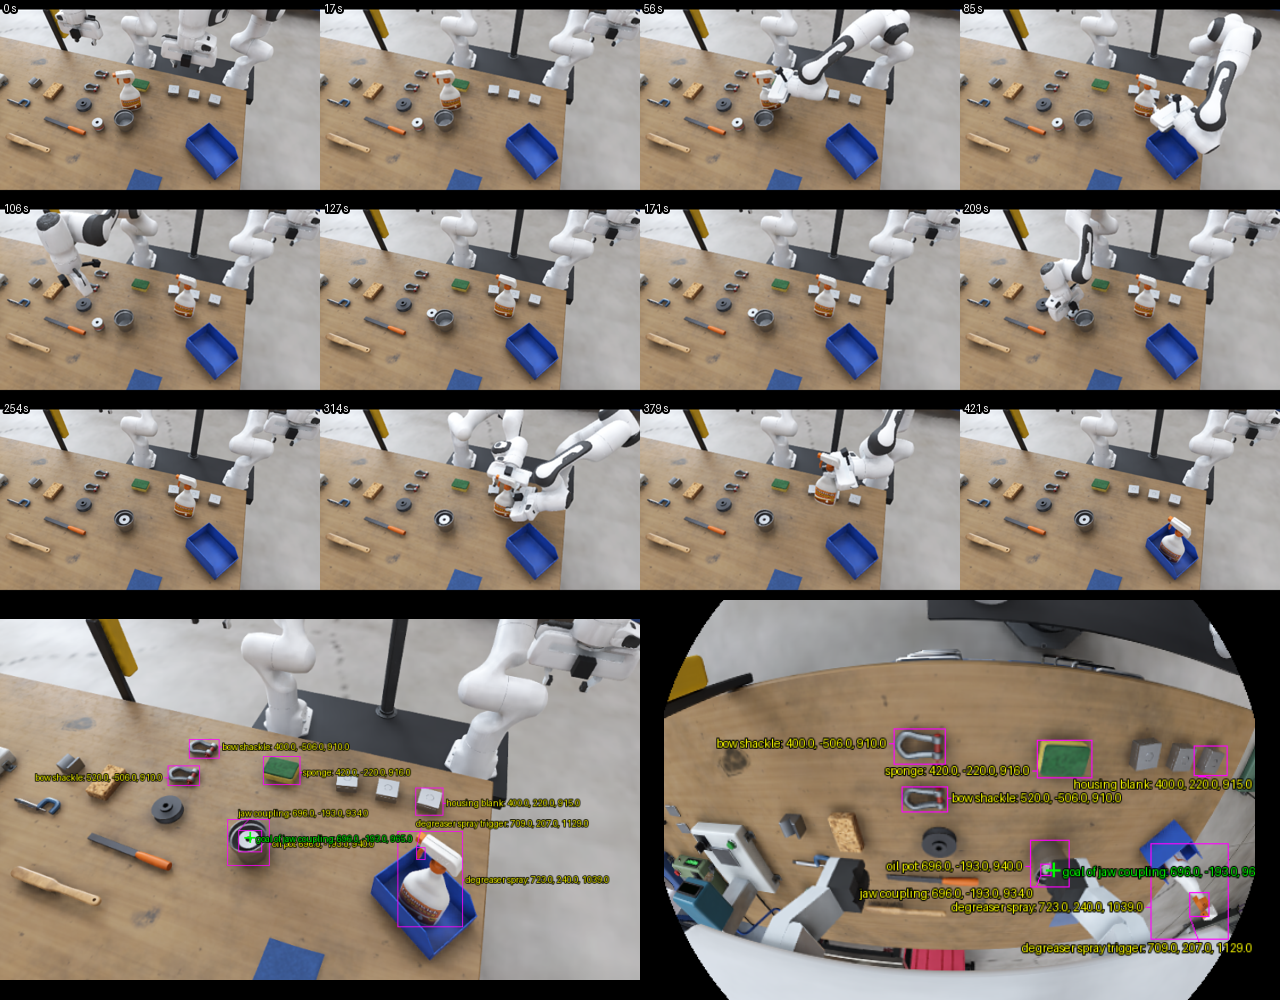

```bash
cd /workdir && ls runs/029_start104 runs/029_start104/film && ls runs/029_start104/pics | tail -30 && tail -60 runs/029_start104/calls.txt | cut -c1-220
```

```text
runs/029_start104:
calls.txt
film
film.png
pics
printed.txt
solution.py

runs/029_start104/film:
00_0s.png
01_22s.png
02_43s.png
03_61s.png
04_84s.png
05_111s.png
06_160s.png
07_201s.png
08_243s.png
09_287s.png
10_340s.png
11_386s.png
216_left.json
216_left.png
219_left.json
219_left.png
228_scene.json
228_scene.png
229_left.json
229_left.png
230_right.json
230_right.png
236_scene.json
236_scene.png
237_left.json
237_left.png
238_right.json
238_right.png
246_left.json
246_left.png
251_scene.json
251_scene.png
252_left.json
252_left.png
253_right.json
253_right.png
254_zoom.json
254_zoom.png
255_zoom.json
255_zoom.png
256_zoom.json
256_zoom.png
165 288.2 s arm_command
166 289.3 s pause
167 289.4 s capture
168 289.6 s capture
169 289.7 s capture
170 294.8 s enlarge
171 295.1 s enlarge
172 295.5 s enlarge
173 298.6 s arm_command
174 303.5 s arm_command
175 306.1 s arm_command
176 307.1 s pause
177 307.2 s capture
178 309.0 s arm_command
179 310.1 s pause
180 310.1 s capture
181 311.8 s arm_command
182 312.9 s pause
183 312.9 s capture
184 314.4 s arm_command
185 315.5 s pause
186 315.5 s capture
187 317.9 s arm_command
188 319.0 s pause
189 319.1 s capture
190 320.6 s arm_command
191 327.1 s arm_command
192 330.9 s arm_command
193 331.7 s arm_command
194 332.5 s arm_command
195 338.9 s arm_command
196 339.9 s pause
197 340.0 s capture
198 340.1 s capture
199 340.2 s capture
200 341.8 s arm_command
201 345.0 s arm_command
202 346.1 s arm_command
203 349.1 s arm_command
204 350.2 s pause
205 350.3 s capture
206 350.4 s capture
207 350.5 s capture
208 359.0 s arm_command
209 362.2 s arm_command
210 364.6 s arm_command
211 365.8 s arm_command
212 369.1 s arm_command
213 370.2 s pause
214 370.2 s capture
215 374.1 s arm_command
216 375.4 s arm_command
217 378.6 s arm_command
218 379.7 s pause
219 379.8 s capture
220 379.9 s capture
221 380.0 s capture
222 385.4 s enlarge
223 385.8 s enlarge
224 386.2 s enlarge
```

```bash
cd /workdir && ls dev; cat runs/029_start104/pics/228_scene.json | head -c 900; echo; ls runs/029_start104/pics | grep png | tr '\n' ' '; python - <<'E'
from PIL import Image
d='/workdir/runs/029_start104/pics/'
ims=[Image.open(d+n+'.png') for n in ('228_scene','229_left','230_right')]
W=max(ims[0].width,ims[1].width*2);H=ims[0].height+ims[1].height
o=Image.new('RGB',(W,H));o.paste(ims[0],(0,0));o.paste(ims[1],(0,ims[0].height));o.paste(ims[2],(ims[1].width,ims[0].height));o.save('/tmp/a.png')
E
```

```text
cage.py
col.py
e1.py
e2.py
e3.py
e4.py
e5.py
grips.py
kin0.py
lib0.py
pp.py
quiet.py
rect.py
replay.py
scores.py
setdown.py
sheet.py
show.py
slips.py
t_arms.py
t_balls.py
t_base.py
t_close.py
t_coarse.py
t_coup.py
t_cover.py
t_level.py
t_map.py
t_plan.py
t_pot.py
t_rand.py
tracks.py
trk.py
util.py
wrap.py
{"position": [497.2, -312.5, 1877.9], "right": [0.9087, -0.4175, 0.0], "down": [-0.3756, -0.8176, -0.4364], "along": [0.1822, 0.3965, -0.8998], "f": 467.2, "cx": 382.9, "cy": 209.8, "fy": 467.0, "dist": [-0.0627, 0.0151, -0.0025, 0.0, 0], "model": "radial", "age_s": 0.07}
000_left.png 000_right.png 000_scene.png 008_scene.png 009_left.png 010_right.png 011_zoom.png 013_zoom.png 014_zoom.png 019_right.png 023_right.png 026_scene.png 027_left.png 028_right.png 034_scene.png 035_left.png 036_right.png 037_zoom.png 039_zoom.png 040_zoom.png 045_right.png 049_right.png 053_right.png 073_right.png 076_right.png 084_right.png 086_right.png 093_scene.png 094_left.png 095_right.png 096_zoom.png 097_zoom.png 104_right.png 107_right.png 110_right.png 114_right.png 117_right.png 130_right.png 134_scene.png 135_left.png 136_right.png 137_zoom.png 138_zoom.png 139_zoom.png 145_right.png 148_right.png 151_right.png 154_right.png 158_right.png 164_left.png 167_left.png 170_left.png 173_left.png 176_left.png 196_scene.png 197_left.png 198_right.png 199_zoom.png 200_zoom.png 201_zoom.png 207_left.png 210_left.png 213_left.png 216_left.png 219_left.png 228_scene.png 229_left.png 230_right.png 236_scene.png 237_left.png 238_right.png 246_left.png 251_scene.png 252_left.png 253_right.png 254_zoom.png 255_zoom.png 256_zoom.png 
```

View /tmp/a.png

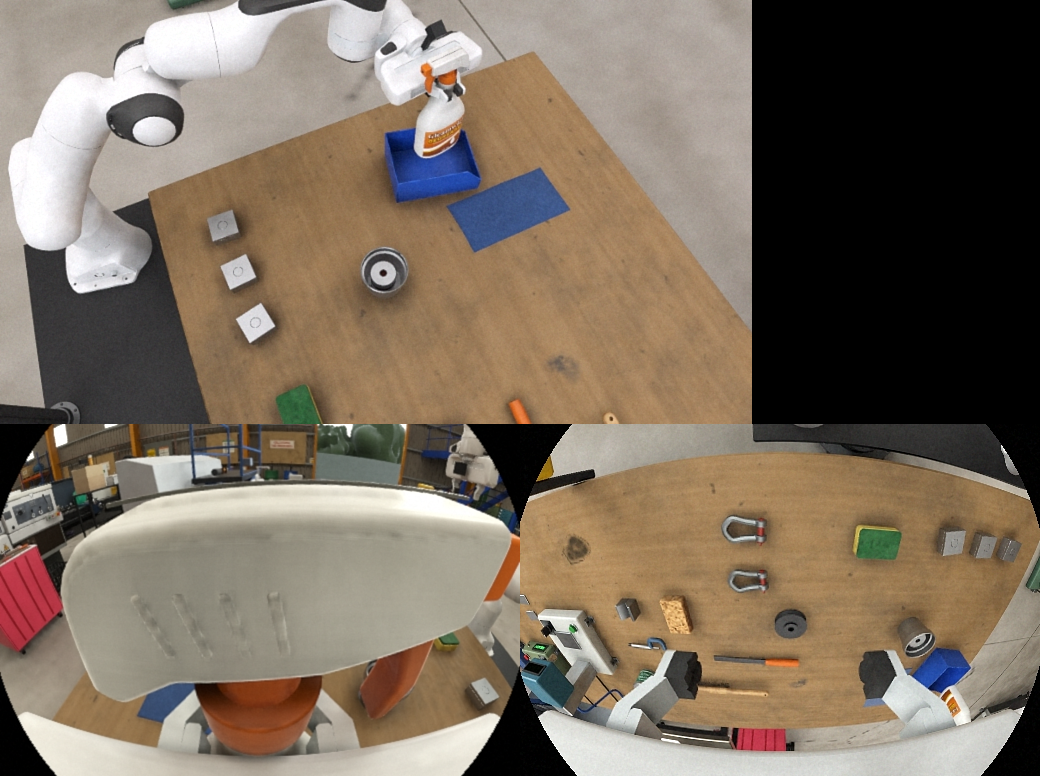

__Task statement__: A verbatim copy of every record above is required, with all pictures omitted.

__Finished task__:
```bash
cd /workdir && ls runs/029_start104 runs/029_start104/film && ls runs/029_start104/pics | tail -30 && tail -60 runs/029_start104/calls.txt | cut -c1-220
```

```text
runs/029_start104:
calls.txt
film
film.png
pics
printed.txt
solution.py

runs/029_start104/film:
00_0s.png
01_22s.png
02_43s.png
03_61s.png
04_84s.png
05_111s.png
06_160s.png
07_201s.png
08_243s.png
09_287s.png
10_340s.png
11_386s.png
216_left.json
216_left.png
219_left.json
219_left.png
228_scene.json
228_scene.png
229_left.json
229_left.png
230_right.json
230_right.png
236_scene.json
236_scene.png
237_left.json
237_left.png
238_right.json
238_right.png
246_left.json
246_left.png
251_scene.json
251_scene.png
252_left.json
252_left.png
253_right.json
253_right.png
254_zoom.json
254_zoom.png
255_zoom.json
255_zoom.png
256_zoom.json
256_zoom.png
165 288.2 s arm_command
166 289.3 s pause
167 289.4 s capture
168 289.6 s capture
169 289.7 s capture
170 294.8 s enlarge
171 295.1 s enlarge
172 295.5 s enlarge
173 298.6 s arm_command
174 303.5 s arm_command
175 306.1 s arm_command
176 307.1 s pause
177 307.2 s capture
178 309.0 s arm_command
179 310.1 s pause
180 310.1 s capture
181 311.8 s arm_command
182 312.9 s pause
183 312.9 s capture
184 314.4 s arm_command
185 315.5 s pause
186 315.5 s capture
187 317.9 s arm_command
188 319.0 s pause
189 319.1 s capture
190 320.6 s arm_command
191 327.1 s arm_command
192 330.9 s arm_command
193 331.7 s arm_command
194 332.5 s arm_command
195 338.9 s arm_command
196 339.9 s pause
197 340.0 s capture
198 340.1 s capture
199 340.2 s capture
200 341.8 s arm_command
201 345.0 s arm_command
202 346.1 s arm_command
203 349.1 s arm_command
204 350.2 s pause
205 350.3 s capture
206 350.4 s capture
207 350.5 s capture
208 359.0 s arm_command
209 362.2 s arm_command
210 364.6 s arm_command
211 365.8 s arm_command
212 369.1 s arm_command
213 370.2 s pause
214 370.2 s capture
215 374.1 s arm_command
216 375.4 s arm_command
217 378.6 s arm_command
218 379.7 s pause
219 379.8 s capture
220 379.9 s capture
221 380.0 s capture
222 385.4 s enlarge
223 385.8 s enlarge
224 386.2 s enlarge
```

```bash
cd /workdir && ls dev; cat runs/029_start104/pics/228_scene.json | head -c 900; echo; ls runs/029_start104/pics | grep png | tr '\n' ' '; python - <<'E'
from PIL import Image
d='/workdir/runs/029_start104/pics/'
ims=[Image.open(d+n+'.png') for n in ('228_scene','229_left','230_right')]
W=max(ims[0].width,ims[1].width*2);H=ims[0].height+ims[1].height
o=Image.new('RGB',(W,H));o.paste(ims[0],(0,0));o.paste(ims[1],(0,ims[0].height));o.paste(ims[2],(ims[1].width,ims[0].height));o.save('/tmp/a.png')
E
```

```text
cage.py
col.py
e1.py
e2.py
e3.py
e4.py
e5.py
grips.py
kin0.py
lib0.py
pp.py
quiet.py
rect.py
replay.py
scores.py
setdown.py
sheet.py
show.py
slips.py
t_arms.py
t_balls.py
t_base.py
t_close.py
t_coarse.py
t_coup.py
t_cover.py
t_level.py
t_map.py
t_plan.py
t_pot.py
t_rand.py
tracks.py
trk.py
util.py
wrap.py
{"position": [497.2, -312.5, 1877.9], "right": [0.9087, -0.4175, 0.0], "down": [-0.3756, -0.8176, -0.4364], "along": [0.1822, 0.3965, -0.8998], "f": 467.2, "cx": 382.9, "cy": 209.8, "fy": 467.0, "dist": [-0.0627, 0.0151, -0.0025, 0.0, 0], "model": "radial", "age_s": 0.07}
000_left.png 000_right.png 000_scene.png 008_scene.png 009_left.png 010_right.png 011_zoom.png 013_zoom.png 014_zoom.png 019_right.png 023_right.png 026_scene.png 027_left.png 028_right.png 034_scene.png 035_left.png 036_right.png 037_zoom.png 039_zoom.png 040_zoom.png 045_right.png 049_right.png 053_right.png 073_right.png 076_right.png 084_right.png 086_right.png 093_scene.png 094_left.png 095_right.png 096_zoom.png 097_zoom.png 104_right.png 107_right.png 110_right.png 114_right.png 117_right.png 130_right.png 134_scene.png 135_left.png 136_right.png 137_zoom.png 138_zoom.png 139_zoom.png 145_right.png 148_right.png 151_right.png 154_right.png 158_right.png 164_left.png 167_left.png 170_left.png 173_left.png 176_left.png 196_scene.png 197_left.png 198_right.png 199_zoom.png 200_zoom.png 201_zoom.png 207_left.png 210_left.png 213_left.png 216_left.png 219_left.png 228_scene.png 229_left.png 230_right.png 236_scene.png 237_left.png 238_right.png 246_left.png 251_scene.png 252_left.png 253_right.png 254_zoom.png 255_zoom.png 256_zoom.png 
```

View /tmp/a.png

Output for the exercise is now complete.